O design de forma geral segue a fórmula mais básica de metroidvania e não há aqui nenhuma grande inovação. Setores com locais inacessíveis que no futuro se tornarão exploráveis com o ganho de novas habilidades é a maior marca de um jogo do gênero. O ir e vir não-linear que nos faz retornar diversas vezes ao mesmo lugar nos vai trazendo um senso de familiaridade gostosa que com o tempo nos faz lembrar e sentir falta daquele ambiente.

 

Symphony of the Night foi uma das minhas primeiras experiências, se não a primeira, que me cativou com esse tipo de design, e desde então eu sou um fã ávido do estilo. Se tinha uma decisão certeira para me fisgar, essa decisão seria justamente unir metroidvania com Prince of Persia. Não havia necessidade alguma de fazer algo revolucionário, inclusive, essa mera combinação me era suficiente.

 

Mas The Lost Crown tem mais uma porção de qualidades, superando minhas expectativas. Inicialmente destaco que na mesma linha de design que fez com que a MercurySteam Entertainment adicionasse um parry ao remake de Metroid 2, o Samus Returns de 2017, o time da Ubisoft Montpellier incorporou ao modelo base de metroidvania o mesmo tipo de mecanismo nessa iteração da franquia.


Reprodução: Nintendo
Reprodução: Nintendo

Essa mecânica de alto risco e alta recompensa faz jus à sua adição e enriquece a experiência tremendamente. De forma basilar, o sistema de combate inclui três tipos de golpe diferentes, dois dos quais são aparáveis ou esquiváveis, e um avermelhado que é indefensável e quebra o parry, devendo ser obrigatoriamente esquivado. Essa dinâmica tanto nos encontros menores como nas lutas contra chefes exige que o jogador observe, aprenda e reaja de acordo com cada ataque, o premiando com o desenvolvimento real de uma habilidade manual básica explorada desde o berço dos videogames de ação, e que aqui e acolá a comunidade gamer parece querer atribuir como mérito recente dos soulslike. Mas eu já estou divagando.

 

No aspecto visual, The Lost Crown não faz bonito, se amostra como AAA que é. Amostrado aqui no Ceará é equivalente a “exibido”, um termo ligeiramente pejorativo, mas que aqui faço uso com aquela dose jocosa típica que transforma o termo em apenas um floreio.


Reprodução: Ubisoft
Reprodução: Ubisoft

É que eu faço questão de ressaltar e enaltecer a exuberância que a ambientação, a modelagem, a texturização, a animação e os efeitos visuais exibem aqui. Nada mais justo que amostrado e luxuoso para descrever o cenário suntuoso e faraônico em que The Lost Crown se insere e se desenvolve.

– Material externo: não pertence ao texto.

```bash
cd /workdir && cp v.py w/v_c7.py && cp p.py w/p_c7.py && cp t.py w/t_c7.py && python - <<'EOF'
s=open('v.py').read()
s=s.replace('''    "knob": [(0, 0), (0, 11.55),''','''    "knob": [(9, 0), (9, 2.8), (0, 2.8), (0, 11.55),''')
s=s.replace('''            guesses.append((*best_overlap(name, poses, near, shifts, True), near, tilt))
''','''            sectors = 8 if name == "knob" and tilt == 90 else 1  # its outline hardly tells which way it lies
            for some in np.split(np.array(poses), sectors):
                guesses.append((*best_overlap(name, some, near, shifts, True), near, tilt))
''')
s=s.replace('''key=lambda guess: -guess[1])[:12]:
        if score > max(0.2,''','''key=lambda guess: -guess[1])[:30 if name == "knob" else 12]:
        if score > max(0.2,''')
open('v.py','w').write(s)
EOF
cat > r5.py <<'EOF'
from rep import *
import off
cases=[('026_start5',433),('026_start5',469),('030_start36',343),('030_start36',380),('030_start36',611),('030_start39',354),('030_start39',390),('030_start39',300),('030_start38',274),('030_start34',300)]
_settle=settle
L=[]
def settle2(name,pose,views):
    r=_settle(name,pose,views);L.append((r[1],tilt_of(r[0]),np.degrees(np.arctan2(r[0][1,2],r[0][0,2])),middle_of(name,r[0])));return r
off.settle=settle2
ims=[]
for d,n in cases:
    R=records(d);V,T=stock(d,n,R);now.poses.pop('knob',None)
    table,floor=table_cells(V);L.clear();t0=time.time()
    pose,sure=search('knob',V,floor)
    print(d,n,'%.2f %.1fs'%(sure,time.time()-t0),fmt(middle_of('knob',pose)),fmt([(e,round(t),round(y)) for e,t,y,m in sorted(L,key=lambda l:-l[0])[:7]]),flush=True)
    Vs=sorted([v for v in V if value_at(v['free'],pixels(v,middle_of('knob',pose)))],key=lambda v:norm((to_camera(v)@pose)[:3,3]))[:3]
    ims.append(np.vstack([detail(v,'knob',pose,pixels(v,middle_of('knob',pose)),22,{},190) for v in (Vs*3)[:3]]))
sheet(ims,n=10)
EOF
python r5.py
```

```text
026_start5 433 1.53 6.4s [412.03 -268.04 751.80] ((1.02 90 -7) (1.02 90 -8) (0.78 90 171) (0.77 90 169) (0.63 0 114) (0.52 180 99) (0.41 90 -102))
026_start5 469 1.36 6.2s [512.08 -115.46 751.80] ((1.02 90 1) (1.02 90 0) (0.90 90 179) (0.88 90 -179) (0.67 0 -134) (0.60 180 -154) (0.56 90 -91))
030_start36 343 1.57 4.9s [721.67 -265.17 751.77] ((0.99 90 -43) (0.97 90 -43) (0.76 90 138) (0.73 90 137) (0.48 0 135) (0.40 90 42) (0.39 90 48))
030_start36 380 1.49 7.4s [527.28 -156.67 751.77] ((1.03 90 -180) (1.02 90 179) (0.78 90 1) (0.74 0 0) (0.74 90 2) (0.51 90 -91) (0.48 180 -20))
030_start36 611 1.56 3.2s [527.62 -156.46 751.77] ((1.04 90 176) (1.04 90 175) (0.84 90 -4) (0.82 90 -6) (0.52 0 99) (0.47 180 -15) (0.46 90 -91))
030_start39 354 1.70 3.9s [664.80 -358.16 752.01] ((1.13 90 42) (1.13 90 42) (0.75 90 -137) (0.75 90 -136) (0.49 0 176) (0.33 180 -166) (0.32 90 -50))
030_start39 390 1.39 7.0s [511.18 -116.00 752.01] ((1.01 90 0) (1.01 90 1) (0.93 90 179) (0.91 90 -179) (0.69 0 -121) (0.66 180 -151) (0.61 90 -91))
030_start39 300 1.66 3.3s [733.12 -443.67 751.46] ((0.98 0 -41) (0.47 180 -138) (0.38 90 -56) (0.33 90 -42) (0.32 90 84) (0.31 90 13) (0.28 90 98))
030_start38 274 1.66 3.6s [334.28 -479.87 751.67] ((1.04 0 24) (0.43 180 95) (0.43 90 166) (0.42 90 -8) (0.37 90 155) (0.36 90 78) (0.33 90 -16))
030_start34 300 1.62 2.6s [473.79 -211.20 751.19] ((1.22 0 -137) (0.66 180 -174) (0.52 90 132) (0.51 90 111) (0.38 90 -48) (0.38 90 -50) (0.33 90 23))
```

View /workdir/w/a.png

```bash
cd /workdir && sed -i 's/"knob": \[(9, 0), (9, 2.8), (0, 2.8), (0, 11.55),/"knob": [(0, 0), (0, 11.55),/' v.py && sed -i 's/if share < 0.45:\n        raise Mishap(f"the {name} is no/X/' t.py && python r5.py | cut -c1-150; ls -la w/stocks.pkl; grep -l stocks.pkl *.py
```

Há o tradicional esmero da Ubisoft, que acumulou ao longo de muitos anos expertise em retratar a arquitetura histórica de povos antigos, e os palácios persas da época de seu grande império se misturam com a mitologia e a grandiosidade de seus contos folclóricos.

 

Em verdade, as cutscenes, o combate com os chefes e as animações de execução são demonstrações frequentes de poderes aloprados e análogos de semideuses. Em muitos momentos, os impactos e lançamentos de corpos e objetos se aproximam dos exageros sobre-humanos típicos de animações shounen japonesas, ou mesmo filmes de super-heróis com duelos titânicos como Super-Homem e Homem-Aranha.


Se você nunca viu Bahubali, por que está perdendo tempo? Reprodução: Arka Media Works
Se você nunca viu Bahubali, por que está perdendo tempo? Reprodução: Arka Media Works

Conhecendo um pouco mais a cultura centro-asiática, em especial os filmes produzidos por Bollywood e Tollywood na Índia, é fácil compreender o quão grandiosos se tornam os embates super-humanos do imaginário cultural da região. Filmes como Bahubali, RRR, Singham, Eega, Sye Raa Narasimha Reddy e Adipurush são recomendações especiais para sentir o clima de The Lost Crown.

 

Nessa mesma linha, seguindo uma tradição da empresa, o escopo do jogo é igualmente colossal. Mesmo para um jogo sidescroller, os mapas são bem grandes e cheios de seções amplas que promovem uma locomoção sempre em alta velocidade. Isso acaba por também conferir uma longevidade de jogo que não é exatamente uma marca tradicional do gênero metroidvania, mas que vem ganhando representantes recentes como Hollow Knight e Souldiers.

 

Como um bom título de alto orçamento, e seguindo a mesma lógica que embala as composições da série, a trilha sonora é recheada de temas com instrumentos da Ásia Central/Oriente Médio. Em nenhum momento há uma fuga estilística que causem qualquer tipo de incoerência ou dissonância, mas isso não significa que ela não incorpore elementos modernos para enriquecer e mixar as faixas.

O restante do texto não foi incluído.